Parents are more optimistic about the future than non-parents

by Jacob Fuller

Curt Flewelling, FISM News

A new survey by the group EdChoice, finds that parents of school-aged children are significantly more hopeful about the future than non-parents. Parents also report being happier and more satisfied than their childless counterparts.

EdChoice is an education reform organization that was originally founded by famed economists Milton and Rose Friedman. The group, formally named the Friedman Foundation for Educational Choice, is committed to advancing school choice for all children nationwide.

The study revealed quite a disparity in the level of fulfillment that the two groups reported when asked to rate their personal satisfaction in the area of “general well-being.”

Respondents who had kids were significantly more satisfied than non-parents in the following areas:

  • Mental Health – 42% to 35%.
  • Physical Health – 37% to 25%.
  • Relationships with family members – 51% to 37%.
  • Overall well-being – 45% to 33%.

Parents reported being much more optimistic than non-parents when describing how they viewed the future. They chose words like hopeful, happy, and satisfied to articulate how they felt much more frequently than did the non-parent group.

The two groups responded in very dissimilar ways when asked how they felt about their life: 36% of parents said that they were “thriving” compared to just 23% of non-parents who felt that way.

EdChoice also solicited responses from Americans on the subject of education. A sobering 66% of pollees felt that K-12 education at the state and local level was on the wrong track.

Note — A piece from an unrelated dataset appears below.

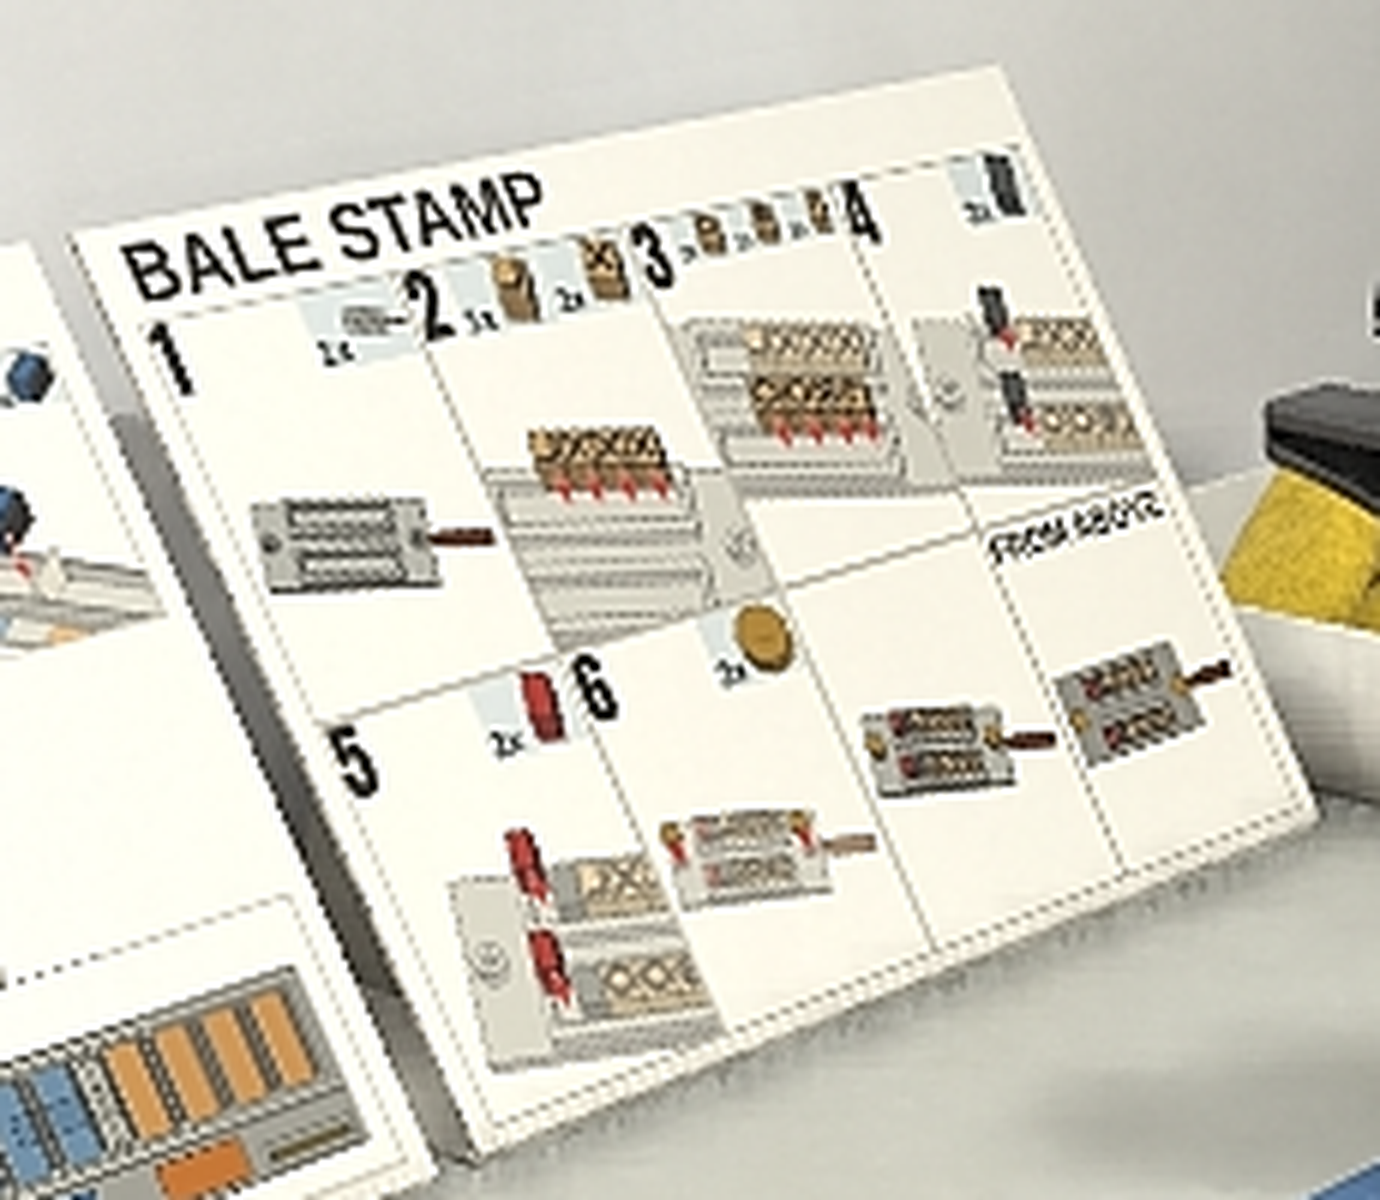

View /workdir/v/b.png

When asked about the state of education on the national level, the number rises to 75% who felt something was amiss.

Parents who home-schooled or had their children in private schools reported very different levels of satisfaction with their kids’ educational experience than parents who sent their kids to public school.

A majority of homeschooling parents (59%) and charter school parents (53%) reported that they are very satisfied with their child’s schooling experience. The same cannot be said by parents of public school kids, as only 39% said that they are pleased with the public school system.